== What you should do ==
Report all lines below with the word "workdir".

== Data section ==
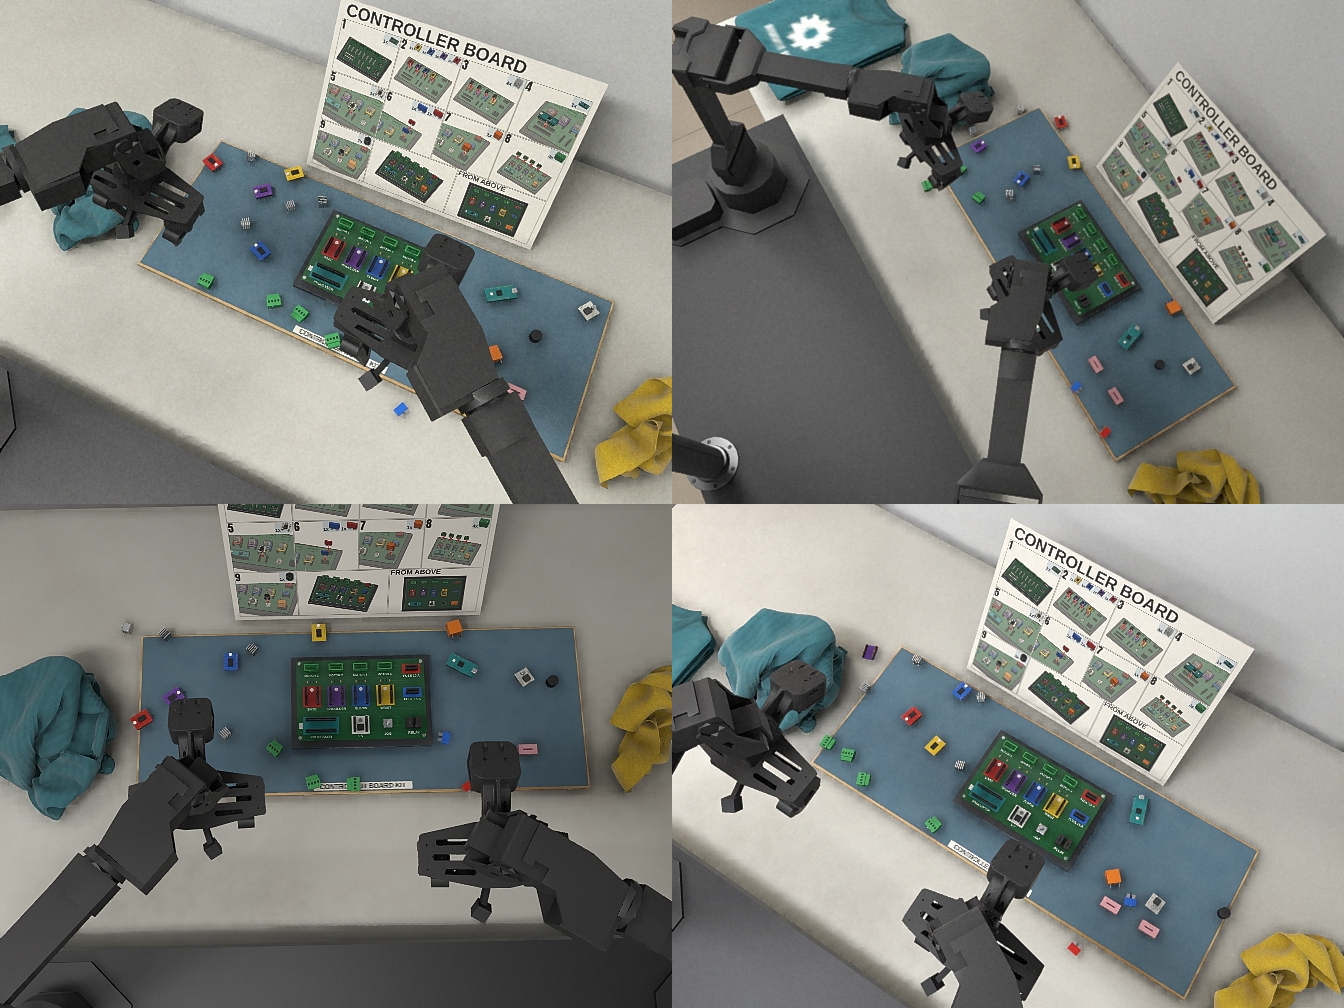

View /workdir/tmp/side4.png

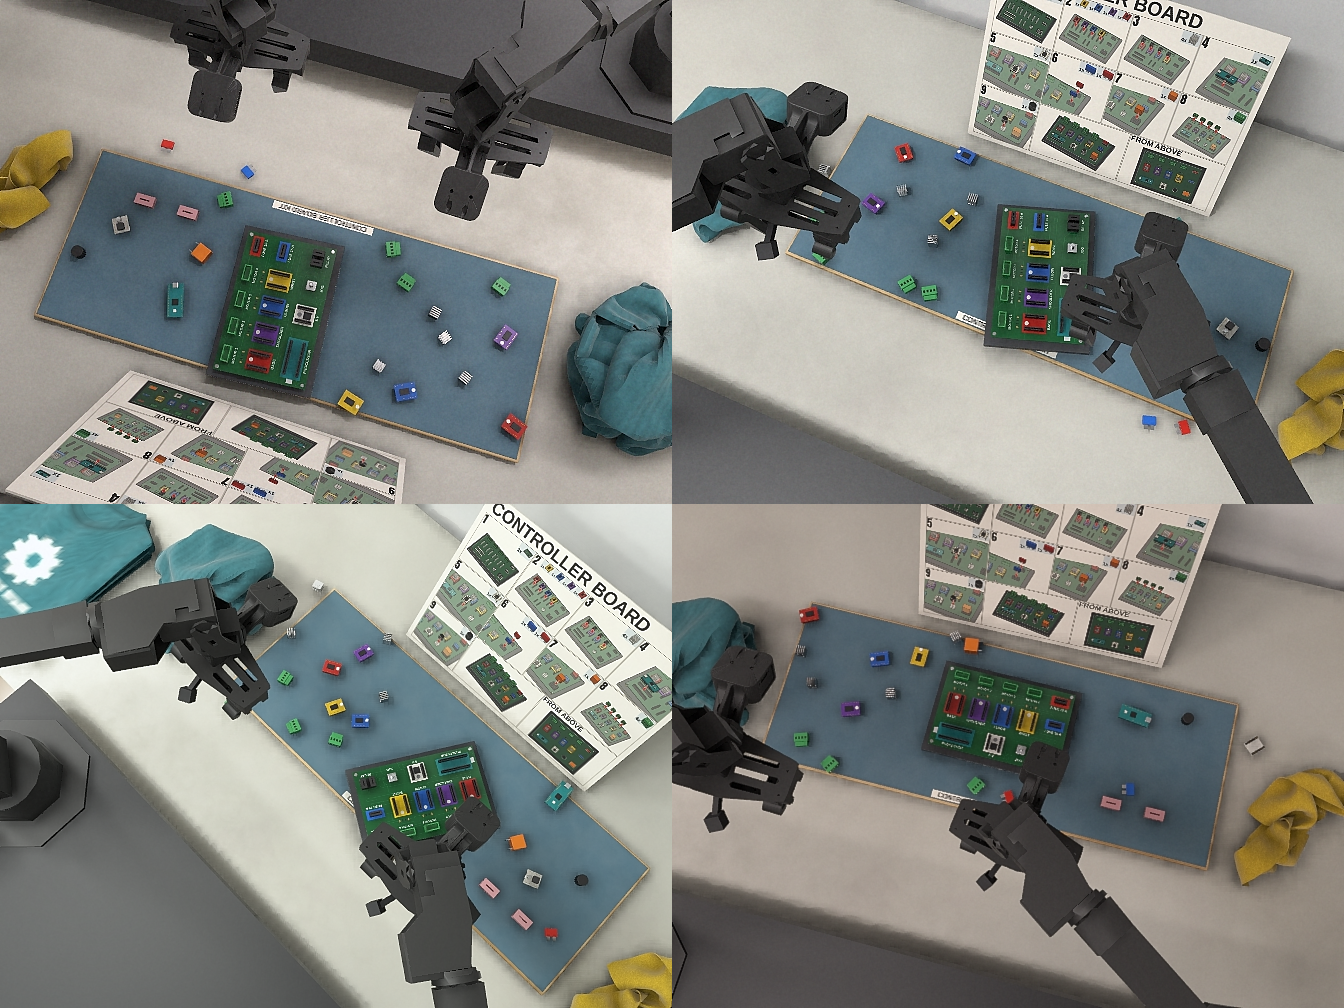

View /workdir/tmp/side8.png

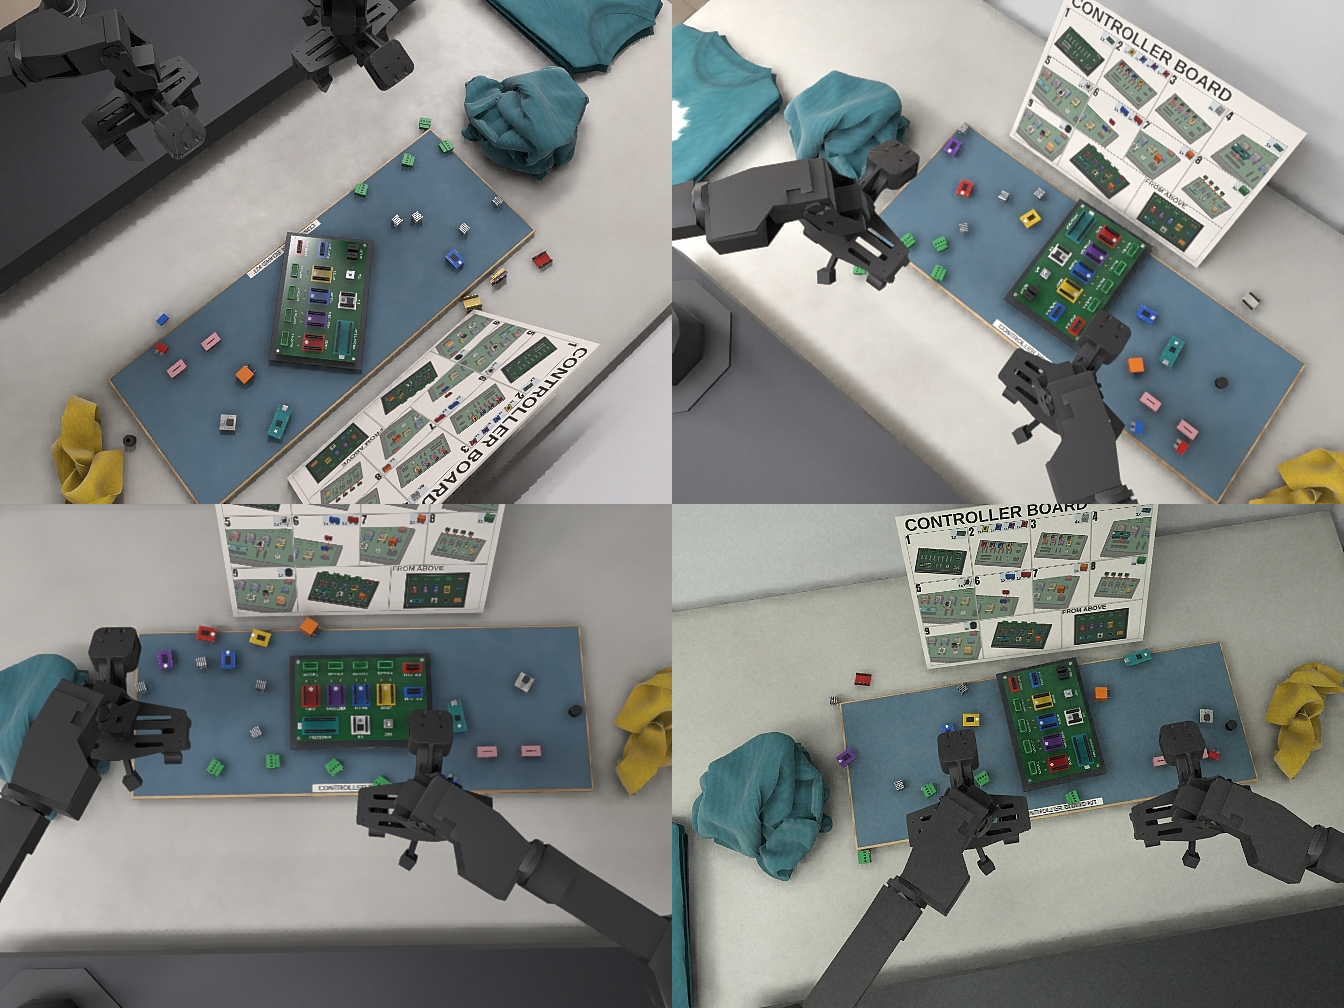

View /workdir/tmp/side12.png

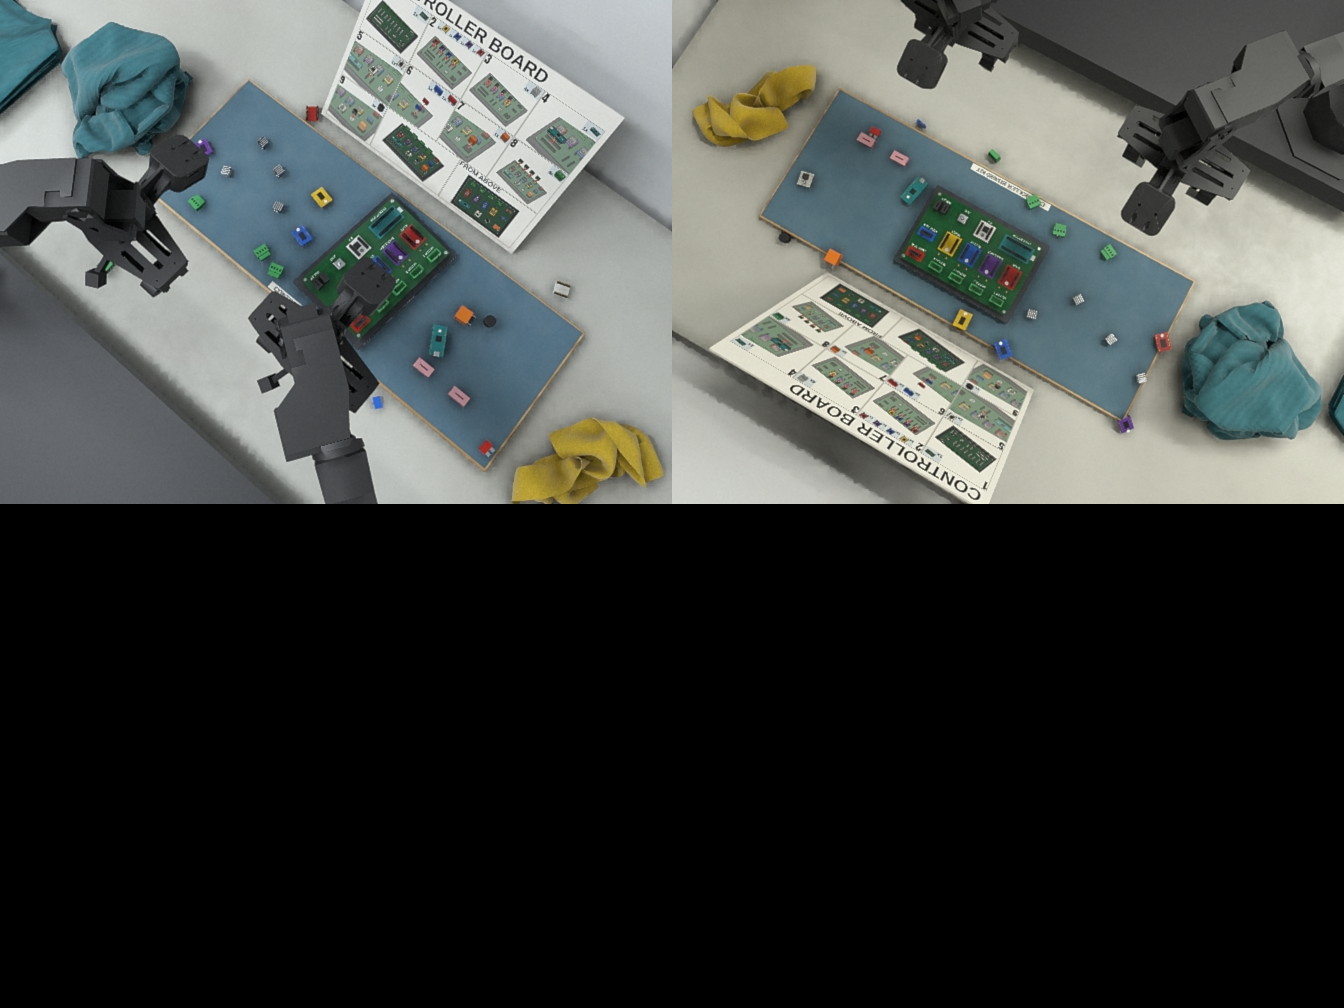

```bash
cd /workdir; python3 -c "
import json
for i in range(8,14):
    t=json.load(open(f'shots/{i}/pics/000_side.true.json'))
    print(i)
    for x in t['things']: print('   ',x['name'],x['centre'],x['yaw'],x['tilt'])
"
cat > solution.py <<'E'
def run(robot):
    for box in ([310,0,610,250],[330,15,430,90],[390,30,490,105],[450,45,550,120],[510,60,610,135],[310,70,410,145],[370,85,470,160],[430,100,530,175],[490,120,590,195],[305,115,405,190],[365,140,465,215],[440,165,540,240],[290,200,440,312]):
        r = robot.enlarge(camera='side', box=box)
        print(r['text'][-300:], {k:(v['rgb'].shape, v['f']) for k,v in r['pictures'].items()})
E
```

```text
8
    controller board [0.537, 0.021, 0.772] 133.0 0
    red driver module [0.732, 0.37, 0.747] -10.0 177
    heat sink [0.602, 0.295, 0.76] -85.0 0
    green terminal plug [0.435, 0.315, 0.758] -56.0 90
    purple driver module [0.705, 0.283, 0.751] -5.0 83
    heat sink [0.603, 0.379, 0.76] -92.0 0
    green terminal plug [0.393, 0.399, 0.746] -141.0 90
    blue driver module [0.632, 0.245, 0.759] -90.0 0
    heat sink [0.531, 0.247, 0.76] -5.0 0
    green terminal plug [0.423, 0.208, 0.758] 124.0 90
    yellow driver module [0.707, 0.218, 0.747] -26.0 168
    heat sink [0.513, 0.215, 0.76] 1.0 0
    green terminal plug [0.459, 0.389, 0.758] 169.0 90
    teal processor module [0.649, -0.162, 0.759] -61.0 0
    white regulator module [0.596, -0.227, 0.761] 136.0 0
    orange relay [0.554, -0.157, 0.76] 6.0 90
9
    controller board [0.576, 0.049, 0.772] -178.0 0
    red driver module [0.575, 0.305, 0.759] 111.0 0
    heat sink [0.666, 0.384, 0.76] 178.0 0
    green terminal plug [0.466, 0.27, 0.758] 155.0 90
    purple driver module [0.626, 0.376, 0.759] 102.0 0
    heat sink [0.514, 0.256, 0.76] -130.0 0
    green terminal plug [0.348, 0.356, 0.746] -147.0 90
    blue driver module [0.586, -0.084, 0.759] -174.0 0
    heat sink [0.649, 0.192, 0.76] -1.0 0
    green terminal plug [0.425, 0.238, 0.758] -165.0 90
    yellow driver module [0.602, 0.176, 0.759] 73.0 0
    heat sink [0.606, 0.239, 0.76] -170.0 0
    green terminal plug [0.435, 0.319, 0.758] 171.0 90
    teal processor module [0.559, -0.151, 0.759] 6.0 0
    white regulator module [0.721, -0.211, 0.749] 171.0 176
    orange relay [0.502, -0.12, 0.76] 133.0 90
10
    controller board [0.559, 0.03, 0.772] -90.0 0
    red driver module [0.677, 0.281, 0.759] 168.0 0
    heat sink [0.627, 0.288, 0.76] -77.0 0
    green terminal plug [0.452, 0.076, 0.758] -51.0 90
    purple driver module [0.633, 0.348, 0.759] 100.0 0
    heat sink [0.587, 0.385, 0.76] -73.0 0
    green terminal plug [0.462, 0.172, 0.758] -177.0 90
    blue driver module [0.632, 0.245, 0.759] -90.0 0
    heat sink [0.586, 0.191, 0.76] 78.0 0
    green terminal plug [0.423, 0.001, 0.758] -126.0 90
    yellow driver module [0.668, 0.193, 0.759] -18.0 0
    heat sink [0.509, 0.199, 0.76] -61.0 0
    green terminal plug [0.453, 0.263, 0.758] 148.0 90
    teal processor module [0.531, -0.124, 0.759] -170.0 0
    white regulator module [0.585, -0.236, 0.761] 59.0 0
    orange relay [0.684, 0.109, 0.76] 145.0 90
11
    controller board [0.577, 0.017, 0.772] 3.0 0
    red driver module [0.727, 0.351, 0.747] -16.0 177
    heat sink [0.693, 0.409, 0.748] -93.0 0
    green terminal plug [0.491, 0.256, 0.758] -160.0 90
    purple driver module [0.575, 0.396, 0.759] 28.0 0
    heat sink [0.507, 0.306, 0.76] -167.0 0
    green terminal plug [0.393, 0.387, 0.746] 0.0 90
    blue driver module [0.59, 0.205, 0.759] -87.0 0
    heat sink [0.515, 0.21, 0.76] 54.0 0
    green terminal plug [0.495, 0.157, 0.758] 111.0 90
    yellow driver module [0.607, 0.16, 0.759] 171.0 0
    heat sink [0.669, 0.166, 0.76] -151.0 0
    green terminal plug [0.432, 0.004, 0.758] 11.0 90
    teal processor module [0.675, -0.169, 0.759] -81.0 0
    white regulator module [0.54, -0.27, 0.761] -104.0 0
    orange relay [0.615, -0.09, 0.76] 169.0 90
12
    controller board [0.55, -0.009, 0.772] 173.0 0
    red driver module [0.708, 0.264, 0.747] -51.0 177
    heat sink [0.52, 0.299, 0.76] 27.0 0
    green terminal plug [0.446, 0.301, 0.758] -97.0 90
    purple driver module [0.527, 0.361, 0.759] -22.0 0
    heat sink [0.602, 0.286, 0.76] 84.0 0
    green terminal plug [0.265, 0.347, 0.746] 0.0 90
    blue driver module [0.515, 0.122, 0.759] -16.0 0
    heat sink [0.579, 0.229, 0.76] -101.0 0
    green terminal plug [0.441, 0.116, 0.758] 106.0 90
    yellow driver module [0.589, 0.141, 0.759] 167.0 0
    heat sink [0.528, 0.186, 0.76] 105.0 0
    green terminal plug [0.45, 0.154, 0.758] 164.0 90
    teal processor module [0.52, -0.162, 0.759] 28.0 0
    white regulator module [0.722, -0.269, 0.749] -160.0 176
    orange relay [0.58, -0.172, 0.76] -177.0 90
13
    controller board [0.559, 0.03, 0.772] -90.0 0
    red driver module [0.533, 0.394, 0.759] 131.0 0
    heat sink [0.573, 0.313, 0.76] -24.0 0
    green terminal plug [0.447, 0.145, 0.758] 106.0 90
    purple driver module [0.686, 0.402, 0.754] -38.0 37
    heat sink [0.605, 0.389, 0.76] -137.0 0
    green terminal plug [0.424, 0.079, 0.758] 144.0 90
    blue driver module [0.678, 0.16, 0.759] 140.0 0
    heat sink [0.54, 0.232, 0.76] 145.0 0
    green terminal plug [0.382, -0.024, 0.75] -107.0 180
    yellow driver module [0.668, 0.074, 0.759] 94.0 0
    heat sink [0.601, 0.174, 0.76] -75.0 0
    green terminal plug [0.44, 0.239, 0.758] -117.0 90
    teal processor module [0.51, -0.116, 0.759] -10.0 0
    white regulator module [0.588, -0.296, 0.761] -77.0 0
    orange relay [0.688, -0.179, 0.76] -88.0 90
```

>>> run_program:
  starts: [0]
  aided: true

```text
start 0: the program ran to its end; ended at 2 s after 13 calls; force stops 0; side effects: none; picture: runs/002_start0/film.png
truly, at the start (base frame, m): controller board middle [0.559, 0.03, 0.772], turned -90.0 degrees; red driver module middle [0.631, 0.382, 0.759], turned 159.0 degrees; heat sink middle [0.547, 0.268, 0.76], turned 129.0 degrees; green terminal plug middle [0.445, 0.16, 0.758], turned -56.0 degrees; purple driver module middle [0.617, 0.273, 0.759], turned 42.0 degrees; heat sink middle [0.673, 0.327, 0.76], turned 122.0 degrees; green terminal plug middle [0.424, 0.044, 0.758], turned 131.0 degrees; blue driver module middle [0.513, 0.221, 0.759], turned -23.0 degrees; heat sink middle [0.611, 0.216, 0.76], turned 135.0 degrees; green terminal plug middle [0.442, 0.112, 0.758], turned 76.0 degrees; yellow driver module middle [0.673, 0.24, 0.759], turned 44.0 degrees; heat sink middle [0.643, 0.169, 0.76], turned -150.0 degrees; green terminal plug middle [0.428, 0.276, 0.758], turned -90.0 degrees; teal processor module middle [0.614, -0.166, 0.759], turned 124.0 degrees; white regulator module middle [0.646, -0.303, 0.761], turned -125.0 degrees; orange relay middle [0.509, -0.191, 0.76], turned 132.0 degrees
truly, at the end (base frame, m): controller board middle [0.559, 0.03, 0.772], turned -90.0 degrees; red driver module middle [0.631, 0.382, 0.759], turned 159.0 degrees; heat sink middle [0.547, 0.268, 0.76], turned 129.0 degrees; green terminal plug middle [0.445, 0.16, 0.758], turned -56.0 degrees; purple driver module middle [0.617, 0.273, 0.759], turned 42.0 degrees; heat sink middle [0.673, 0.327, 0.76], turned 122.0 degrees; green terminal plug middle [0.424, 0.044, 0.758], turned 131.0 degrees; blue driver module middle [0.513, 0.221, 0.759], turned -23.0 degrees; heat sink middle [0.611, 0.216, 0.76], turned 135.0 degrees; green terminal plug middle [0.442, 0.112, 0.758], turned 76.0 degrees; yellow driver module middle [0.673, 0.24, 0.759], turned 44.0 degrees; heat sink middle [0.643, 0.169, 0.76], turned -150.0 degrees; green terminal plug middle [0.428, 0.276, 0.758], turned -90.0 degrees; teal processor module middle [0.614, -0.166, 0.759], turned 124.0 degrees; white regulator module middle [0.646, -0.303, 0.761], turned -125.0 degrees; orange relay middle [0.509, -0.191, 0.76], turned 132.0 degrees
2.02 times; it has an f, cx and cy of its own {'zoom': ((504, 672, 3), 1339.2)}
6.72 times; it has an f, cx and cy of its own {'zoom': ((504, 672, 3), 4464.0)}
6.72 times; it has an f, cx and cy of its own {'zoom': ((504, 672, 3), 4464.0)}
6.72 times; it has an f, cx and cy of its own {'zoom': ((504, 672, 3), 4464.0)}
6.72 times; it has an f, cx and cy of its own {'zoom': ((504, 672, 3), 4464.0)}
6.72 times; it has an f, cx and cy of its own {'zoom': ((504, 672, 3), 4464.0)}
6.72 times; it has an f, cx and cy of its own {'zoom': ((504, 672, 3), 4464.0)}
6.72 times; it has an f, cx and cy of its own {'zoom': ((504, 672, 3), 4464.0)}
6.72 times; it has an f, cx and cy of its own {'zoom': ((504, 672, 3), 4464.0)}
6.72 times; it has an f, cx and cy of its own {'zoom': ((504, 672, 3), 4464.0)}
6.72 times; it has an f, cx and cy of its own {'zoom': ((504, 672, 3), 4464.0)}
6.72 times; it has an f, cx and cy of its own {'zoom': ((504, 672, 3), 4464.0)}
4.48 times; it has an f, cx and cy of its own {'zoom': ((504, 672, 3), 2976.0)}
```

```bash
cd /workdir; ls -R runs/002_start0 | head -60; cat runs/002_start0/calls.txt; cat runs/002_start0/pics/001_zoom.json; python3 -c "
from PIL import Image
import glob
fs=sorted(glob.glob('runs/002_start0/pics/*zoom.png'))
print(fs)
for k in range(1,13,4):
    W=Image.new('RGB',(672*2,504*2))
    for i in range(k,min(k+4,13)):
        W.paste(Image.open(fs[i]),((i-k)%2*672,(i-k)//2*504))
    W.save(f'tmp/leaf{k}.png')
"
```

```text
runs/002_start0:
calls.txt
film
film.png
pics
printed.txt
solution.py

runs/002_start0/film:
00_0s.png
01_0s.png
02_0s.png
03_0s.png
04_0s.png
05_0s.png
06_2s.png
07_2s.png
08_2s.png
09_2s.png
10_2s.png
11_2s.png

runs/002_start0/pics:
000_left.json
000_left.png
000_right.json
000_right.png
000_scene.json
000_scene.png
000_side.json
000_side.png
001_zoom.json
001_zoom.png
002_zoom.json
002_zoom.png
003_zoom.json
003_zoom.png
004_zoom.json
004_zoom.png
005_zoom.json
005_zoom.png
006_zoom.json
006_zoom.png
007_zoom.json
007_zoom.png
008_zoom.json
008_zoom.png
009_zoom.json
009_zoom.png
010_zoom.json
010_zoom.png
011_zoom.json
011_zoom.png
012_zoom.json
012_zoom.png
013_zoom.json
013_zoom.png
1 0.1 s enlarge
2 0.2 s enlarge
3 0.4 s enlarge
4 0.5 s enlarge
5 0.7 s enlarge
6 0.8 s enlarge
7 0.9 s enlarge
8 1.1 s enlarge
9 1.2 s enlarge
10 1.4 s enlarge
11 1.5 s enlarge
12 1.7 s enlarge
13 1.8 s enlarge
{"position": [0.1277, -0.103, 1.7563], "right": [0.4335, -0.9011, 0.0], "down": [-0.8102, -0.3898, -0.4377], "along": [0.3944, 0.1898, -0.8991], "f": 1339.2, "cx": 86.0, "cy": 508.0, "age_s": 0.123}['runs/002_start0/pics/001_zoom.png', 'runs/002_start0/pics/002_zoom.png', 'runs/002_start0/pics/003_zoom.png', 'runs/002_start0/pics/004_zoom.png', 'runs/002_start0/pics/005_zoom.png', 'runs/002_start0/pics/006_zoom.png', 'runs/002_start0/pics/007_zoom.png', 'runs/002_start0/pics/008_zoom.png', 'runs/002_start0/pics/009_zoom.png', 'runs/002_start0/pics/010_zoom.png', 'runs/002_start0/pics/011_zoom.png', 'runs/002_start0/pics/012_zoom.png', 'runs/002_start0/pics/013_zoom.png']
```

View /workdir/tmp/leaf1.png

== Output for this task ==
View /workdir/tmp/side4.png
View /workdir/tmp/side8.png
View /workdir/tmp/side12.png
cd /workdir; python3 -c "
cd /workdir; ls -R runs/002_start0 | head -60; cat runs/002_start0/calls.txt; cat runs/002_start0/pics/001_zoom.json; python3 -c "
View /workdir/tmp/leaf1.png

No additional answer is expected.